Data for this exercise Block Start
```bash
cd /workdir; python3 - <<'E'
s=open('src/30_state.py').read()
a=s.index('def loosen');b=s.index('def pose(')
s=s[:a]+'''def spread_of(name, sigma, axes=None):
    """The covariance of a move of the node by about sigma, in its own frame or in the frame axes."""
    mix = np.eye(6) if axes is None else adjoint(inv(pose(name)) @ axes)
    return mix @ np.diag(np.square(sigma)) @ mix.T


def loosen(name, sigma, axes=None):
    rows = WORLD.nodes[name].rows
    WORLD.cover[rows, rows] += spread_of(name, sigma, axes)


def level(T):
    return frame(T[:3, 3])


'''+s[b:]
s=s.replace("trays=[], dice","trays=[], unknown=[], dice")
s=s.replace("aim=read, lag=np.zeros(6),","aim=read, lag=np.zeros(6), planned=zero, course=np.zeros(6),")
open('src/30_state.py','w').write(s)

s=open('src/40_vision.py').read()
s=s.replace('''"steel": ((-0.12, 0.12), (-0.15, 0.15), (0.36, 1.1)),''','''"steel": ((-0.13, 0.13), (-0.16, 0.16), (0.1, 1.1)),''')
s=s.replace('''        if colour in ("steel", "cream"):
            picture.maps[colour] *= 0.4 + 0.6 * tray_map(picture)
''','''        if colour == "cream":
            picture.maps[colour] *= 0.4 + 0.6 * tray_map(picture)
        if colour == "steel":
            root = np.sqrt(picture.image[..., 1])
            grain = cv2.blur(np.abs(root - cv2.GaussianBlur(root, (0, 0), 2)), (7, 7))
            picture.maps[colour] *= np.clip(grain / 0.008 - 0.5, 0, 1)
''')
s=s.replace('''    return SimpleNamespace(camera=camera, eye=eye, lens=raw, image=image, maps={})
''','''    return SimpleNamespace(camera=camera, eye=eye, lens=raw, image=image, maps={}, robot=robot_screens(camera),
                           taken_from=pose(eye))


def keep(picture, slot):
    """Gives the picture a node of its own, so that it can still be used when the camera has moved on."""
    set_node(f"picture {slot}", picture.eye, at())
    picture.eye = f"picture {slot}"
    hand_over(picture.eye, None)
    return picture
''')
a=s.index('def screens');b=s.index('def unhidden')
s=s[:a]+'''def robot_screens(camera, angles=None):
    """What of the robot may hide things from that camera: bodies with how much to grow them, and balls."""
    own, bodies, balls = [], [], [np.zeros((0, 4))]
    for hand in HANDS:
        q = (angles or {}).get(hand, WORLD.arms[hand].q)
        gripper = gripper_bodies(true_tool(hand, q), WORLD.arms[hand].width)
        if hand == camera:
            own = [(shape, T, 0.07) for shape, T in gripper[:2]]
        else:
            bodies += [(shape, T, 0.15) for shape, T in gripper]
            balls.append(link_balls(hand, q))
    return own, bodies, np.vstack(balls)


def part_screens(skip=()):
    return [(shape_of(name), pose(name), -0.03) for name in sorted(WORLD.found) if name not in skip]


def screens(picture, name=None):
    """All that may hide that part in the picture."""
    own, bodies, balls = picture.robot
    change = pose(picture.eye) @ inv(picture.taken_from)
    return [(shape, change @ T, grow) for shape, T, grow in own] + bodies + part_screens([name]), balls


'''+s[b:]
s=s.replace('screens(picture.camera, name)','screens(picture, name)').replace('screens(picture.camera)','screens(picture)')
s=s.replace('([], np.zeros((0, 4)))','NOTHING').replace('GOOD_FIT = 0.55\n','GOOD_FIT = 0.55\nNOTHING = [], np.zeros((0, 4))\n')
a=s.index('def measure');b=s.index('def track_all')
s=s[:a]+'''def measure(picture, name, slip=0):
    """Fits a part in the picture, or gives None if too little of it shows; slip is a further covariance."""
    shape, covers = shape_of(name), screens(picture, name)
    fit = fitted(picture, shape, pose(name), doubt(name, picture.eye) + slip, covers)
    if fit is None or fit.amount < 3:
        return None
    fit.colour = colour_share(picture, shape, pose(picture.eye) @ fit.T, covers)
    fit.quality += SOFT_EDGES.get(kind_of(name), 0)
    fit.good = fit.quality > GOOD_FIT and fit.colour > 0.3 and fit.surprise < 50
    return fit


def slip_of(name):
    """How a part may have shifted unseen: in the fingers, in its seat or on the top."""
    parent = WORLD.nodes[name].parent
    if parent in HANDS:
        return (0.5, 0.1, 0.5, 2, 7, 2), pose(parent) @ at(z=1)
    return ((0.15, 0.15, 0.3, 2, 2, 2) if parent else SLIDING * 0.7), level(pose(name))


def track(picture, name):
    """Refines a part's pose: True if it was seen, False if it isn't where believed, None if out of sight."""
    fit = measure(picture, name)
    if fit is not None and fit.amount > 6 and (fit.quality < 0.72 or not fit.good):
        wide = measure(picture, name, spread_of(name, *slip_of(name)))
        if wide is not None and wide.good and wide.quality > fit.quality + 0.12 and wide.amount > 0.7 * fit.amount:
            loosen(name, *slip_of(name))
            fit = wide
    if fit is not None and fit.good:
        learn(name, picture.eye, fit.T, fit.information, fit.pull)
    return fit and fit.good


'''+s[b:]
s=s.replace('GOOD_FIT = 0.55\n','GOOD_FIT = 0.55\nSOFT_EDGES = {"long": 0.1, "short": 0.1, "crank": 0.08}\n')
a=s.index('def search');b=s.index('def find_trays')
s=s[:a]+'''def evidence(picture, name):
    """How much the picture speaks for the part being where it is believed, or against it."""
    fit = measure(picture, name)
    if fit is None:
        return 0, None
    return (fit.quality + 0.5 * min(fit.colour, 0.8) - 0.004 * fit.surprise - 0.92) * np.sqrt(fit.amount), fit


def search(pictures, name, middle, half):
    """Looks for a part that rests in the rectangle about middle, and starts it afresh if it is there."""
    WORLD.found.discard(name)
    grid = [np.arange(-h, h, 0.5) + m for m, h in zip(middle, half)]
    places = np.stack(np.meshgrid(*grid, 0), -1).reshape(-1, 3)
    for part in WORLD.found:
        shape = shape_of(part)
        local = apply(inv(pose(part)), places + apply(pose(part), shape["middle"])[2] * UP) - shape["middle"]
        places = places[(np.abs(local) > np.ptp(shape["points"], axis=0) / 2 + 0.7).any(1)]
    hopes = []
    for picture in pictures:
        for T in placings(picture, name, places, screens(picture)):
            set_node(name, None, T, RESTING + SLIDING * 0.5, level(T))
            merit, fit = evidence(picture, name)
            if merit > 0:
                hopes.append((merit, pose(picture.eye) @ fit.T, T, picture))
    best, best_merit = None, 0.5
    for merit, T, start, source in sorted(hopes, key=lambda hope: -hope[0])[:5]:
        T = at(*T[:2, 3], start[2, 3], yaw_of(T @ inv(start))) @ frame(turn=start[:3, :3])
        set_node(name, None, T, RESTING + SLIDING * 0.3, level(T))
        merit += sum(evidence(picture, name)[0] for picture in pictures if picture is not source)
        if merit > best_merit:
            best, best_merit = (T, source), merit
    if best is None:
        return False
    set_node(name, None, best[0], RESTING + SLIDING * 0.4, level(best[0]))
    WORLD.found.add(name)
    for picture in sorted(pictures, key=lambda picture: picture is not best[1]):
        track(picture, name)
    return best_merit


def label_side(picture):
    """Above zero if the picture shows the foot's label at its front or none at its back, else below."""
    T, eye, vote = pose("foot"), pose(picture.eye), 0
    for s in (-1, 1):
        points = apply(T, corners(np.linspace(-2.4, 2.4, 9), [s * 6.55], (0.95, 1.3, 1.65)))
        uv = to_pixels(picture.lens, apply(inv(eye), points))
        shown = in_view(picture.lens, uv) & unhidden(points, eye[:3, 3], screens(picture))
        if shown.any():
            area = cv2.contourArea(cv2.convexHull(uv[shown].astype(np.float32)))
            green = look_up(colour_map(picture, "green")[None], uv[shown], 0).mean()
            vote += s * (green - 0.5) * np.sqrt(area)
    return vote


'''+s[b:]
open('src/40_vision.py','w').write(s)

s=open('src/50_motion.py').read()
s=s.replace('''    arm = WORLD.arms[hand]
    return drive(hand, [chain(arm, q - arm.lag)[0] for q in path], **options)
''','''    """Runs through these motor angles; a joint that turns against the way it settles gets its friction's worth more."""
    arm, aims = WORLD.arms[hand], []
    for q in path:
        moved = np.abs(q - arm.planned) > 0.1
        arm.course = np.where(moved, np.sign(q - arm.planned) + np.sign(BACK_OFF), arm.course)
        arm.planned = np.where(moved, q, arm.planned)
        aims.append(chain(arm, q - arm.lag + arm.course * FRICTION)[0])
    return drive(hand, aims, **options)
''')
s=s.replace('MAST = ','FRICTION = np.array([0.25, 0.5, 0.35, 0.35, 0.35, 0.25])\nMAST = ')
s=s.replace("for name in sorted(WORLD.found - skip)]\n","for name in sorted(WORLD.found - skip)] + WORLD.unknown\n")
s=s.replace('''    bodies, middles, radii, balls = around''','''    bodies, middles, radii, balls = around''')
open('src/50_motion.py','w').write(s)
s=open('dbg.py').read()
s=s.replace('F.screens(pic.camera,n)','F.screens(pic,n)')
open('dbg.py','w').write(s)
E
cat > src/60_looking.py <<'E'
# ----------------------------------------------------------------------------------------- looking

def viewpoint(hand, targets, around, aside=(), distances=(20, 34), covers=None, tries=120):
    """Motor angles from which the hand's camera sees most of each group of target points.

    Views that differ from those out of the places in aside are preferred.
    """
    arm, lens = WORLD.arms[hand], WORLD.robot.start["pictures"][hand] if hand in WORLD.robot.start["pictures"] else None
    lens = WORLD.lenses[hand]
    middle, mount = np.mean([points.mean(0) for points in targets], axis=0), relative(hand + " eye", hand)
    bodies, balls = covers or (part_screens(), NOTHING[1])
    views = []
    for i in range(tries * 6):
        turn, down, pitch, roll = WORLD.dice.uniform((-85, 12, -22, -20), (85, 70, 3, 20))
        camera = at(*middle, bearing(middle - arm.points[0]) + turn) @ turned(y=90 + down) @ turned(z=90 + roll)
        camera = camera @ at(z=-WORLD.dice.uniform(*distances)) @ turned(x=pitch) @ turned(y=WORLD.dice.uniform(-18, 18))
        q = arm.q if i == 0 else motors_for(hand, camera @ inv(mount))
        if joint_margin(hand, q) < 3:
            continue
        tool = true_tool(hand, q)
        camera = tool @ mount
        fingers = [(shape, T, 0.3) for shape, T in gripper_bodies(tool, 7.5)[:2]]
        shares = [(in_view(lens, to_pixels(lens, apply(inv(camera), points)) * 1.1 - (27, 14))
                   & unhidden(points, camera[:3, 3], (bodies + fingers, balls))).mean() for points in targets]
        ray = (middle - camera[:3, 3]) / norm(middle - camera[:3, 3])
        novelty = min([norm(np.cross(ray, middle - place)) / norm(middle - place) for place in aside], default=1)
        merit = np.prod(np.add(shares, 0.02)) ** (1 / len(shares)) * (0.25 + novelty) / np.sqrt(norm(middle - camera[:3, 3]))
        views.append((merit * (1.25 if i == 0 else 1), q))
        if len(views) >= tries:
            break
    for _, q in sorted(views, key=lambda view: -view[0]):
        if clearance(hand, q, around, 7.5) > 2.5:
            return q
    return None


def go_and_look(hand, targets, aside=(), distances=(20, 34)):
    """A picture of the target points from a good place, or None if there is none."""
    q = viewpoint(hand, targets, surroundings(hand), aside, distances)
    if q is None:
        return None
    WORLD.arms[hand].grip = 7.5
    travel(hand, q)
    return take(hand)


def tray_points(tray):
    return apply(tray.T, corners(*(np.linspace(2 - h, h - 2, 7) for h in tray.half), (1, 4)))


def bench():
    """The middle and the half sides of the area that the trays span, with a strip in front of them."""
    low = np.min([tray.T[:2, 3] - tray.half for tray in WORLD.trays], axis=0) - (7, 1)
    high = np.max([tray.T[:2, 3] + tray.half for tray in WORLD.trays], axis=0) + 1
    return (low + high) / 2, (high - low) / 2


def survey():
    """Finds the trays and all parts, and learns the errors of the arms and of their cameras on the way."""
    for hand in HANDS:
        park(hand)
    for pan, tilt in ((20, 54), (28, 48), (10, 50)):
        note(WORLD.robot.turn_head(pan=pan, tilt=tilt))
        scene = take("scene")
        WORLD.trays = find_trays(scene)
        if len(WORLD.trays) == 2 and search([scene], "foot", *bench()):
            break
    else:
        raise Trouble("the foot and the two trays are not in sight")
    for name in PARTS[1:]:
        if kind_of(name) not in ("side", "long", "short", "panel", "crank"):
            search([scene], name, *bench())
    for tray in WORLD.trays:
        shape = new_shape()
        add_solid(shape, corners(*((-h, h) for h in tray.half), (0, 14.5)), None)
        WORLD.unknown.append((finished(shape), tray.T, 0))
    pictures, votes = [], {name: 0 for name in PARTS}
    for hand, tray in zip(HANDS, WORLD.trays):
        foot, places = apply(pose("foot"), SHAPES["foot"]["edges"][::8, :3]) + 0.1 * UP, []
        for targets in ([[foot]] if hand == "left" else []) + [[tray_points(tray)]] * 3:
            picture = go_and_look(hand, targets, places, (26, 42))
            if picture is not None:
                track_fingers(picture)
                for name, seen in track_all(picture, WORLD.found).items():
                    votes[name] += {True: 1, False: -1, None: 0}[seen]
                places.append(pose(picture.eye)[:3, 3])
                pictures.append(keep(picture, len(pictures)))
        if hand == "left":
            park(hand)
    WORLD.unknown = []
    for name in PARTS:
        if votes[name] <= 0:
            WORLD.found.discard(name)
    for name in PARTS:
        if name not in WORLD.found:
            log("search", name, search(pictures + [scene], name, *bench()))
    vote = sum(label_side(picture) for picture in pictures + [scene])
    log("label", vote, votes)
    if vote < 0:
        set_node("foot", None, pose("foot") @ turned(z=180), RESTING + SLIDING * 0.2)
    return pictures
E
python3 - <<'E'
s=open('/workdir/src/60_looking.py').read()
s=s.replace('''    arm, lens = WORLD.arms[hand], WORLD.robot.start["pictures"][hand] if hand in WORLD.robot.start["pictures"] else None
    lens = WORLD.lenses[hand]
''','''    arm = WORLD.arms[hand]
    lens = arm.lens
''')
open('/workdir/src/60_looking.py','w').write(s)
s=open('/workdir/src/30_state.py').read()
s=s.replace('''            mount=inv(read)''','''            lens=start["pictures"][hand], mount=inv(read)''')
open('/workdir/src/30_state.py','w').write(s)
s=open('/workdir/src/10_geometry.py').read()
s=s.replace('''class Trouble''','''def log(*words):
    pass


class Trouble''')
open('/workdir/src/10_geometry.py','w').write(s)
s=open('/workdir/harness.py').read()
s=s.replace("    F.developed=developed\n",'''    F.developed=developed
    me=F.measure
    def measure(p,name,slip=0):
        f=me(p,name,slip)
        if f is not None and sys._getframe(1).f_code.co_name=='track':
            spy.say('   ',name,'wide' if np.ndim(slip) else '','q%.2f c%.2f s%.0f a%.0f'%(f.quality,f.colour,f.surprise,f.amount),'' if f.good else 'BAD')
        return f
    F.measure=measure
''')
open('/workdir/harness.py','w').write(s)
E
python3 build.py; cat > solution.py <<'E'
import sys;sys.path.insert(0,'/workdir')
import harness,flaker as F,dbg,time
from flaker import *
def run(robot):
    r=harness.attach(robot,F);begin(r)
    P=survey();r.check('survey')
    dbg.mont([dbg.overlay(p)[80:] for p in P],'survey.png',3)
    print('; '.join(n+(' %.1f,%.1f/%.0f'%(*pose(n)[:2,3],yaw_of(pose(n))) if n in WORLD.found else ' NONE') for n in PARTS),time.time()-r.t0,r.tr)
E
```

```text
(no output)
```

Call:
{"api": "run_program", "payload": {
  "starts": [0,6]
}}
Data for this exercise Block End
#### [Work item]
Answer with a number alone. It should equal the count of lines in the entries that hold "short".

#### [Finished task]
2